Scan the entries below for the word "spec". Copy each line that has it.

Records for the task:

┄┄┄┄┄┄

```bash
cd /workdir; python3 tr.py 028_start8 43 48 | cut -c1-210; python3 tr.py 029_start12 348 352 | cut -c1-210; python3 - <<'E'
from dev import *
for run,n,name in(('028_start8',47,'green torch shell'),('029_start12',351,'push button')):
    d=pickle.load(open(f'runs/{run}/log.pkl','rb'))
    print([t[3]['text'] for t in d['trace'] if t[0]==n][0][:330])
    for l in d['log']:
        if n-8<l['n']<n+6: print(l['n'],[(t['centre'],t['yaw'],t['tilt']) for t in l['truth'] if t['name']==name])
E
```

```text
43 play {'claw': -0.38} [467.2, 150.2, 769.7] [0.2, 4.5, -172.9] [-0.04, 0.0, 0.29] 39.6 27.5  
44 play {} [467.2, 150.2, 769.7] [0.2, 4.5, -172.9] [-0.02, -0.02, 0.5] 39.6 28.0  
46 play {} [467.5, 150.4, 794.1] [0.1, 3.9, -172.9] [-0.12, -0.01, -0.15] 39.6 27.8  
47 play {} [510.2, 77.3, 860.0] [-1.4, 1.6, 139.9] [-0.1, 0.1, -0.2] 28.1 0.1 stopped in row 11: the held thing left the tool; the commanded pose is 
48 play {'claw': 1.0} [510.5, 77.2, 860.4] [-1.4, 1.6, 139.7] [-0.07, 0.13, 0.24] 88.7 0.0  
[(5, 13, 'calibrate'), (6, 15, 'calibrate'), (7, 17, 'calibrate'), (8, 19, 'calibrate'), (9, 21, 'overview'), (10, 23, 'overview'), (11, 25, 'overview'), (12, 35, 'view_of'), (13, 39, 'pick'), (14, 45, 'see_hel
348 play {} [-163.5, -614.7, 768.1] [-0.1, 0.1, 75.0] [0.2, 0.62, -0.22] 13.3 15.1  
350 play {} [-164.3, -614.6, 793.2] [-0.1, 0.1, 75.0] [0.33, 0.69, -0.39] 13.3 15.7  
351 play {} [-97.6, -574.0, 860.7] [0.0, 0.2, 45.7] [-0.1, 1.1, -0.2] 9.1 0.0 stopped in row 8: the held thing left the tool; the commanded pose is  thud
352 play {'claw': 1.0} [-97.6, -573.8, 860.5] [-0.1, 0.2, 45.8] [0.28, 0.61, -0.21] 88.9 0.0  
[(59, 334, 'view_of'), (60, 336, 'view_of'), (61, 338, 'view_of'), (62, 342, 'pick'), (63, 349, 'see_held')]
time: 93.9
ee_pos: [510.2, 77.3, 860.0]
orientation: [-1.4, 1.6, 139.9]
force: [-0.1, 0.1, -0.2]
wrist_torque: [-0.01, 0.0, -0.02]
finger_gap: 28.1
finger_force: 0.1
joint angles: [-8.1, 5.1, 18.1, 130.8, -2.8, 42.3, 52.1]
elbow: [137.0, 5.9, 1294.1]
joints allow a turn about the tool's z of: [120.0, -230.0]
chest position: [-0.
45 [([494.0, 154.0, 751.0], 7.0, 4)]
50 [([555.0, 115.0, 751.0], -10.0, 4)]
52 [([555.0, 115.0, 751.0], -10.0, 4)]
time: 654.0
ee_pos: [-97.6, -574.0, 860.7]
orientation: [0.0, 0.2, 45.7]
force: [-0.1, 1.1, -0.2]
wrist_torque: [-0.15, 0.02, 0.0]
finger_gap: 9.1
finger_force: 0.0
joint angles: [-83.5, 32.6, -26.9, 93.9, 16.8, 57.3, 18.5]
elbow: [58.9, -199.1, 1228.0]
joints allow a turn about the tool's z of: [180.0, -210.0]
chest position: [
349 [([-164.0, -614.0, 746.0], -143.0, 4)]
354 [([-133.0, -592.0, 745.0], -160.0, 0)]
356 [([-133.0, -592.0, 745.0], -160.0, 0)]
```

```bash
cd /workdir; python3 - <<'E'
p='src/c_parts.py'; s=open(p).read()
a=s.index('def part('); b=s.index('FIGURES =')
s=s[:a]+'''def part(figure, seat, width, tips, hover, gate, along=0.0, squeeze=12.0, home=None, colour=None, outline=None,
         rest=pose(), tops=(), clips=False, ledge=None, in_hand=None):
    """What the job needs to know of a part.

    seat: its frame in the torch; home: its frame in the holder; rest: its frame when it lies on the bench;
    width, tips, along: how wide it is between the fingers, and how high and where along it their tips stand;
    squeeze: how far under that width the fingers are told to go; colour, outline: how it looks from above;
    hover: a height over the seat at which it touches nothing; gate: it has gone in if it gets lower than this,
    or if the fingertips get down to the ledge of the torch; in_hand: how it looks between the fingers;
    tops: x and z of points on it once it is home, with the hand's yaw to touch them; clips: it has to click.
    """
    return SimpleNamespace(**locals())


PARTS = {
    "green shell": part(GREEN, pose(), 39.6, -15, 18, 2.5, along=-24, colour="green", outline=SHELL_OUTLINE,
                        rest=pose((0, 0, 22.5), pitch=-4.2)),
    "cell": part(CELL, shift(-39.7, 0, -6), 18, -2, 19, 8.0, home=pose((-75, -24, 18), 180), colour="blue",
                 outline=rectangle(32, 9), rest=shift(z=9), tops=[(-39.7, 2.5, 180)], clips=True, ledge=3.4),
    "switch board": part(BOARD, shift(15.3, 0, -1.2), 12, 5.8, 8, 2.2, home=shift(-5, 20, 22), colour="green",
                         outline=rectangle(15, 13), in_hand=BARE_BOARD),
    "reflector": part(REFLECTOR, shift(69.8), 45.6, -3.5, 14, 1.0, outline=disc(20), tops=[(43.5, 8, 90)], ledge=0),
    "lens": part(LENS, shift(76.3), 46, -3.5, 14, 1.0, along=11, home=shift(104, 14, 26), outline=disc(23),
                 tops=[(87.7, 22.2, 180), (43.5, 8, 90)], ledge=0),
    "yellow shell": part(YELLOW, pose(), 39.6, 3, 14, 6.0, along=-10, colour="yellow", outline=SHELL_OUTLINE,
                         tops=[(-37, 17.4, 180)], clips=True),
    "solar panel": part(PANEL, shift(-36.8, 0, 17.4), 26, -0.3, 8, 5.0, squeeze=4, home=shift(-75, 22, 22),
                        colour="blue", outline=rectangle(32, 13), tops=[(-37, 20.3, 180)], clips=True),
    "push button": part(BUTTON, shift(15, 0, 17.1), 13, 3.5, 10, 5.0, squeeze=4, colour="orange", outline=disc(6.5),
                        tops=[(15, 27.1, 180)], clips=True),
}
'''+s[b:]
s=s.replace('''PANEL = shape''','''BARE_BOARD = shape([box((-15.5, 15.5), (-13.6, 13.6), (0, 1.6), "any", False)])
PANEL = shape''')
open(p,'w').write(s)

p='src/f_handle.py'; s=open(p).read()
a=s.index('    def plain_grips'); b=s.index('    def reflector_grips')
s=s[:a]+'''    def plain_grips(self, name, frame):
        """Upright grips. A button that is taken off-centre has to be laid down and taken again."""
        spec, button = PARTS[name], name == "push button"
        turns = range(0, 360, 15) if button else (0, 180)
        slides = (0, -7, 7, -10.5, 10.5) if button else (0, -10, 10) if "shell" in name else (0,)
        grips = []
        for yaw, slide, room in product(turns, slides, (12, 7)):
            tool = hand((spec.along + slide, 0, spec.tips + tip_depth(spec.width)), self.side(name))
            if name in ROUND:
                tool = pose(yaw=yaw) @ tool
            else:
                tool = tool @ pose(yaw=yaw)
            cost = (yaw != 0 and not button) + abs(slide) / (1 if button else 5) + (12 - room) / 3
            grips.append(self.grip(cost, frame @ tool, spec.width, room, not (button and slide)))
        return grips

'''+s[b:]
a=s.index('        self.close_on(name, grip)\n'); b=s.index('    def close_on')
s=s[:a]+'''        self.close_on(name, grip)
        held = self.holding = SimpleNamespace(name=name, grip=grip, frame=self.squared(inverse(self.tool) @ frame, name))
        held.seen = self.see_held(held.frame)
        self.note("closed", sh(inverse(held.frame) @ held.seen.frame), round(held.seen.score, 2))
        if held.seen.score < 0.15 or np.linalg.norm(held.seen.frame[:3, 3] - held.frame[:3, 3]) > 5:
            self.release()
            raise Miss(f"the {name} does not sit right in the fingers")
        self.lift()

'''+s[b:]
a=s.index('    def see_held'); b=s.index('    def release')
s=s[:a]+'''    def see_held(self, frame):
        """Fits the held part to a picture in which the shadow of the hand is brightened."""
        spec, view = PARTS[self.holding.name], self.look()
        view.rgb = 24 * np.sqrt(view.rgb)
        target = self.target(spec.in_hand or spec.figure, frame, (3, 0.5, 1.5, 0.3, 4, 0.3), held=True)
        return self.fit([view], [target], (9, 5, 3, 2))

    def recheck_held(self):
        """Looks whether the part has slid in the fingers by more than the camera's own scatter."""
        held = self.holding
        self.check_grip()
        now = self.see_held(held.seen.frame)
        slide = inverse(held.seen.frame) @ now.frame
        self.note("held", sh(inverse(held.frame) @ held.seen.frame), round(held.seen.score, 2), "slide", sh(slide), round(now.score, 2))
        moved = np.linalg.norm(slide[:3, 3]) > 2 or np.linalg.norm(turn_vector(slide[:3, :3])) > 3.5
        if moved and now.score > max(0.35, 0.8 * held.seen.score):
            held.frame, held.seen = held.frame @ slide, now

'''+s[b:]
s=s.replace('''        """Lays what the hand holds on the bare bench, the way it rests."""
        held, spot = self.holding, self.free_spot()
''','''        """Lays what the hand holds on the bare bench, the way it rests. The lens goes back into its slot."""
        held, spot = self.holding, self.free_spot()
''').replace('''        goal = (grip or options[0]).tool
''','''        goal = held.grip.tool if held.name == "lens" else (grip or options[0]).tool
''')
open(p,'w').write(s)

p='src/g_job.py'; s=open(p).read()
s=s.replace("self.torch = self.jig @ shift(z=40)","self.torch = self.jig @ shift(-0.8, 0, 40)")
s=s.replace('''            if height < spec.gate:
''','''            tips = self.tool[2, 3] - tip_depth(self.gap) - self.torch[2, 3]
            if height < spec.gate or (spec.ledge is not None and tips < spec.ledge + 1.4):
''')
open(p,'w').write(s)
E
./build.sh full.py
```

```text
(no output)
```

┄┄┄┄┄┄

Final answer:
        spec, button = PARTS[name], name == "push button"
            tool = hand((spec.along + slide, 0, spec.tips + tip_depth(spec.width)), self.side(name))
            grips.append(self.grip(cost, frame @ tool, spec.width, room, not (button and slide)))
        spec, view = PARTS[self.holding.name], self.look()
        target = self.target(spec.in_hand or spec.figure, frame, (3, 0.5, 1.5, 0.3, 4, 0.3), held=True)
s=s.replace('''            if height < spec.gate:
            if height < spec.gate or (spec.ledge is not None and tips < spec.ledge + 1.4):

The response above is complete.